PM: So we reckon this is brinkmanship
PM: ![]()
PM: Now we should not ignore Resolution which was raised below
PM: That is one deal that is looking v v shakt, no?
NH: Resolution shares fell sharply yesterday
NH: after another delay to the 720p a share bid from Pearl
PM: What’s wrong this time??
NH: well, being insurance this is not going to be easy to explain
NH: but, it seems the FSA told Pearl last week its plans to withdraw capital from its closed life funds was too aggressive
PM: ok
NH: apparently, the FSA based its decision on info on the funds it got from Resolution
NH: for some reason – and there has been plenty of mud slinging on this – Resolution did not share the data with Pearl
NH: we are not sure why
NH: and anyway RSL deny that
NH: but this was never a friendly deal, so I imagine Resolution never went out of there way to be helpful
PM: so is this deal in real trouble??
NH: in theory, yes
NH: contacts who have looked at the scheme doc say Pearl and its bidding partner Royal London could make the offer lapse if the FSA imposes conditions to
the transactions that they don’t agree with
PM: So basically, the key condition of this deal is FSA approval
NH: yep
PM: and if Pearl find the FSA’s terms too onerous they could walk
NH: but is is questionable whether the Takover Panel would like Resolution work on such a technicality
NH: anyway, in practice I can’t see Pearl walking
NH: let’s not forget, Pearl own 26% of Resolution
NH: if the deal is off the price will tank
NH: : and Pearl will be banned for bidding for another 12 months
PM: So how much cash are Pearl lookng to take out??
NH: around a £1bn
NH: which would be used to pay off some of the debt I reckon
NH: However, I can’t see the FSA imposing really strict conditions on this
NH: as Rahodeb says below after the Crock debacle they must be seen to do the right thing
Readers may also know this former bank as Northern Rock.

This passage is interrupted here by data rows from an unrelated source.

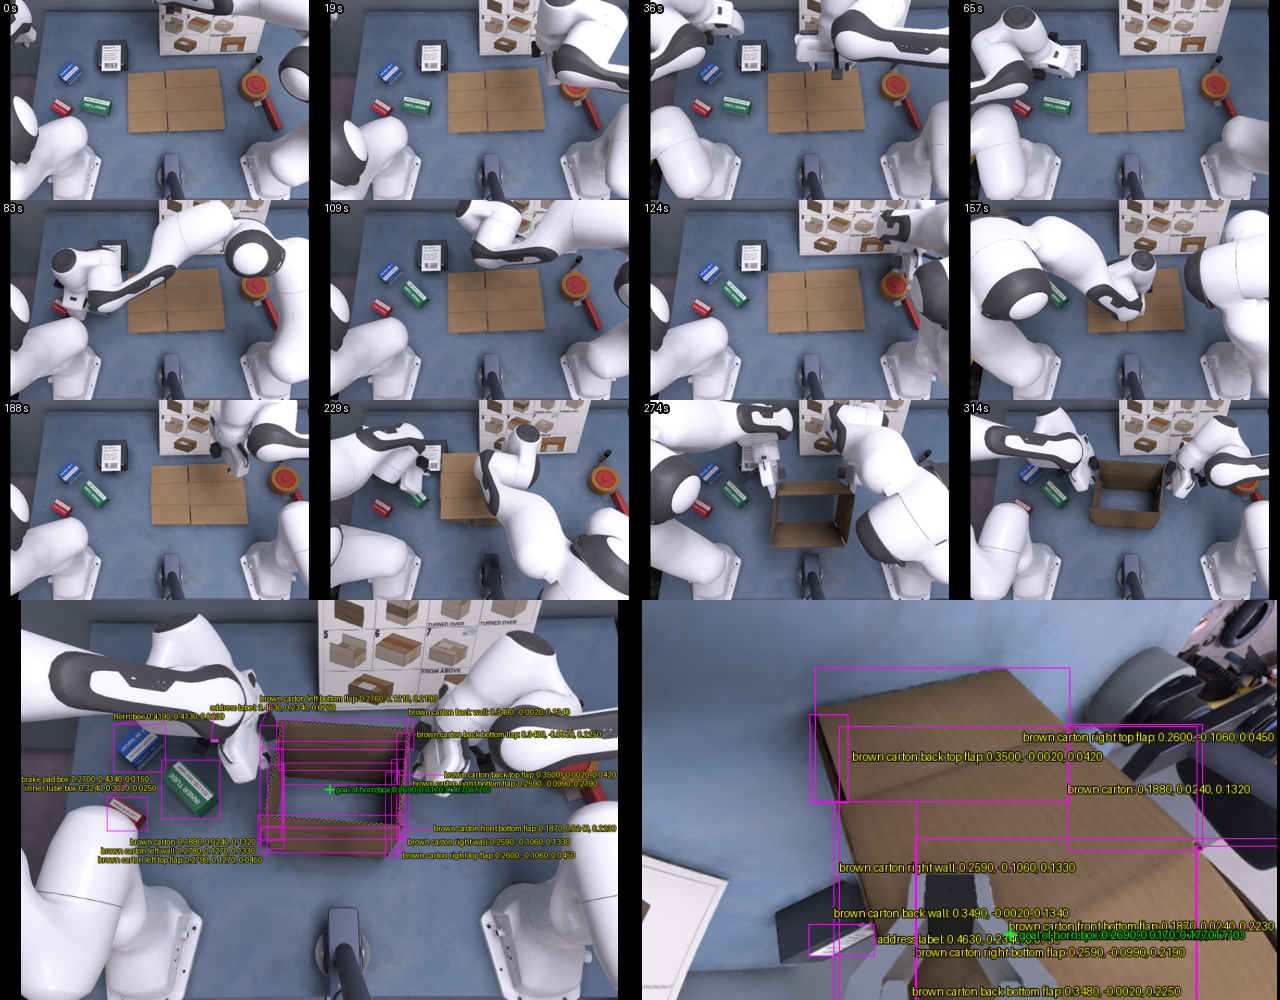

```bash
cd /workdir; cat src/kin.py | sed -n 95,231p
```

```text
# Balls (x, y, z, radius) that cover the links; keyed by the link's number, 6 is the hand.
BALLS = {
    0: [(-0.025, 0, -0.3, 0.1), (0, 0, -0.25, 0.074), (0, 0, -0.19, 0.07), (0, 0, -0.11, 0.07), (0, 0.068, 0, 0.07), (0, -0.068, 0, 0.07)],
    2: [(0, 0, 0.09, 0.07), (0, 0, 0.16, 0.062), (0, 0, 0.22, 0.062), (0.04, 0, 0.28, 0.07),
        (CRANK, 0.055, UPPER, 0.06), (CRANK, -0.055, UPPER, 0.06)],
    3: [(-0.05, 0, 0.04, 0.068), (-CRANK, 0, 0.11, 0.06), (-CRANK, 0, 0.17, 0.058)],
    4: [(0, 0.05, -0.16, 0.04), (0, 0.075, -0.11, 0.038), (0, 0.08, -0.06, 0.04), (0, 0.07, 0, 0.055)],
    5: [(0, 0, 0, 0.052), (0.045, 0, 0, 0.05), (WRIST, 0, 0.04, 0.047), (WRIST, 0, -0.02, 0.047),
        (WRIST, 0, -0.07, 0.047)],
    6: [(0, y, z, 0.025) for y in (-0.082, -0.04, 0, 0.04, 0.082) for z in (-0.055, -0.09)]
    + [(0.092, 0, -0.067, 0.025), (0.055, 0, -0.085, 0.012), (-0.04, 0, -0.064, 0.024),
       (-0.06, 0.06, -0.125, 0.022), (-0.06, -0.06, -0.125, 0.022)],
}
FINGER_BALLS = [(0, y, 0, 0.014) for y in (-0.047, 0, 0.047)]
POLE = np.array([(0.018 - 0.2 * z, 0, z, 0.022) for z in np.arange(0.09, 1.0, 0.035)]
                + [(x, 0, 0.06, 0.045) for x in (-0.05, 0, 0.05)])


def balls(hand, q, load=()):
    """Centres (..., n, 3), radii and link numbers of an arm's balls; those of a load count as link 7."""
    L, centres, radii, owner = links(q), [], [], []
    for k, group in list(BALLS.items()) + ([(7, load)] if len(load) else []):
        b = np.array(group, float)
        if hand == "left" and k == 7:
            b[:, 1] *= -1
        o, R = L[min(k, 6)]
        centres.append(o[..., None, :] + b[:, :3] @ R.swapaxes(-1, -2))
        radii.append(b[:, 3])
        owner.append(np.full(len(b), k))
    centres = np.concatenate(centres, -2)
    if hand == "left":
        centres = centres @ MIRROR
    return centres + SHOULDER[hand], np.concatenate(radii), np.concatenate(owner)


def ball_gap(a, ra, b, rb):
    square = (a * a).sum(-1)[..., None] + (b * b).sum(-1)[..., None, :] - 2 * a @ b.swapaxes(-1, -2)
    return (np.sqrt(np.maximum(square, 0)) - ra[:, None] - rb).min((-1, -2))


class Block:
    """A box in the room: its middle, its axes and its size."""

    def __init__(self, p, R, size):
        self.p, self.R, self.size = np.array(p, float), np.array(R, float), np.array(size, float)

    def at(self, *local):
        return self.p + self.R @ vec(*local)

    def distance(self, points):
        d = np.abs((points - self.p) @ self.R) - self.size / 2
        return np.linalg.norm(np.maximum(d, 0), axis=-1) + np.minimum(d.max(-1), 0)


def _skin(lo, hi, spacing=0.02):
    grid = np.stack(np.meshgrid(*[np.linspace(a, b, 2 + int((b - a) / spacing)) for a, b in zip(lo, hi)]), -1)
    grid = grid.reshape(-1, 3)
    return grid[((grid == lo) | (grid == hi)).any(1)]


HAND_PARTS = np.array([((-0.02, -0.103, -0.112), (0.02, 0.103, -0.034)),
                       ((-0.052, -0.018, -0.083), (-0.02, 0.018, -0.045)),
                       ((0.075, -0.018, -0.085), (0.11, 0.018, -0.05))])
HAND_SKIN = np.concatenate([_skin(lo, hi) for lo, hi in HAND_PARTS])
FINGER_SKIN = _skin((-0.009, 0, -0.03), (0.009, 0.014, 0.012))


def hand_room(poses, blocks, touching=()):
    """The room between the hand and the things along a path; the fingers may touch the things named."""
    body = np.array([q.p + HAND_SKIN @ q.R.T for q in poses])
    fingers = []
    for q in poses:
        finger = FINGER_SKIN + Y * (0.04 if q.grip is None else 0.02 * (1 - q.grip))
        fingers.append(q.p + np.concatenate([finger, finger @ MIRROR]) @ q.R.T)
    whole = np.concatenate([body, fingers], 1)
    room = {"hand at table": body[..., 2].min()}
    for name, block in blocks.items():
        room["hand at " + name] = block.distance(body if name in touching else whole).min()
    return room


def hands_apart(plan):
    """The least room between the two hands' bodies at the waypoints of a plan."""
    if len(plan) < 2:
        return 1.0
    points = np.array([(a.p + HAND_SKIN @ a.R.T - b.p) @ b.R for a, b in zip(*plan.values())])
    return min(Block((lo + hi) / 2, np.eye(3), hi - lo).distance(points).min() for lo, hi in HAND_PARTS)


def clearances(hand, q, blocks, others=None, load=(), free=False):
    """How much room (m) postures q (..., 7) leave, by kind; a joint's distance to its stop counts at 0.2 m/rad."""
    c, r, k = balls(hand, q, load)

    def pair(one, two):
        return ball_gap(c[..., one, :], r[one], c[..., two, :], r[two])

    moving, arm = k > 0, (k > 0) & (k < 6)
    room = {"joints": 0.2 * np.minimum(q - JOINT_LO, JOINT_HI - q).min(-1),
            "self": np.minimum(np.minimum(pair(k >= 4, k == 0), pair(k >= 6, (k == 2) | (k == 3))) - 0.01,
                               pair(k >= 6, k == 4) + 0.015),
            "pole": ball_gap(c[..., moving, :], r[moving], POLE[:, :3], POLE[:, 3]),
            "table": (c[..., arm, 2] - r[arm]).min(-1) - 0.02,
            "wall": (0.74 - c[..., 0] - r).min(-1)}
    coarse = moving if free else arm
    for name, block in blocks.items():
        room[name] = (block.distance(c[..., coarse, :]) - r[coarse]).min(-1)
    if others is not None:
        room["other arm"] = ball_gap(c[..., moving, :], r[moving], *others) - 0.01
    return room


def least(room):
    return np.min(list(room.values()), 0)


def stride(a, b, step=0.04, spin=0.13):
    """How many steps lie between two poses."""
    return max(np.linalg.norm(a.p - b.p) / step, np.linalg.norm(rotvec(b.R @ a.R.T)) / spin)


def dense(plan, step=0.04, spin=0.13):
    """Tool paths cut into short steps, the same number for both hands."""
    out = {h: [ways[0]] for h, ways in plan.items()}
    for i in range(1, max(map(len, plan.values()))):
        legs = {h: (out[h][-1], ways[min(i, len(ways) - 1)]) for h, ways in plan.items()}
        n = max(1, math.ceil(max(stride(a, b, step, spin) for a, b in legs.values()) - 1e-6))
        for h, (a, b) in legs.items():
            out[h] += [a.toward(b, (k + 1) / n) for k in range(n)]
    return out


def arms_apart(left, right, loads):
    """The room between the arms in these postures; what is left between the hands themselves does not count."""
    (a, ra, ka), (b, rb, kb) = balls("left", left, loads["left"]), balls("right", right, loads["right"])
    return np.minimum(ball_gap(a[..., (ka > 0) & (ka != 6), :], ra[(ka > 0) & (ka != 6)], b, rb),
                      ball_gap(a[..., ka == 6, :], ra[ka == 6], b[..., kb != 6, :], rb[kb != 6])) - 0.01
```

PM: where are they this morning??
NH: they are up 17p at 689p
PM: Resolution that is
NH: think we saw a lot of rate of return funds sell out yesterday
NH: market still v nervous at the moment
NH: and any hint of problems with deals people tend to sell and ask questions later
PM: Do we have any analysts comment on this?
NH: this is from MF Global
NH: When Pearl launched its bid on Resolution it was “funds certain”, such that if Pearl could not complete (e.g. it went bust) the advisers to Pearl would be on the hook for the money.
NH: However, the deal itself was conditional on FSA regulatory approval within a certain timescale, expiring this week we understand. As the FSA has not yet given its approval an extension was sought by Pearl, which has been granted as is
clear from the RNS.
NH: It is our understanding that Pearl is attempting to engineer certain legal restructuring, while at the same time submitting a capital plan to the FSA. Bearing in mind that Resolution has a sizeable quantum of capital surpluses, together with a rapid run-off of certain of its funds, there is the possibility of releasing a lot of capital out of Resolution over the coming few years (indeed, one of the very reasons why Pearl
wanted Resolution).
NH: Further, we might presume, though do not know, that the financing that Pearl had
obtained to fund the purchase of Resolution may have been relatively short term in nature and anticipated some of those very capital releases to repay the principal. Thus, it is clearly in Pearl’s best interests to recover as much capital out of the situation in as short a timescale as possible. All very logical, given the
complexities involved and their importance, that if the FSA and Pearl need more time to study and discuss Pearl’s plan then such an extension should be granted.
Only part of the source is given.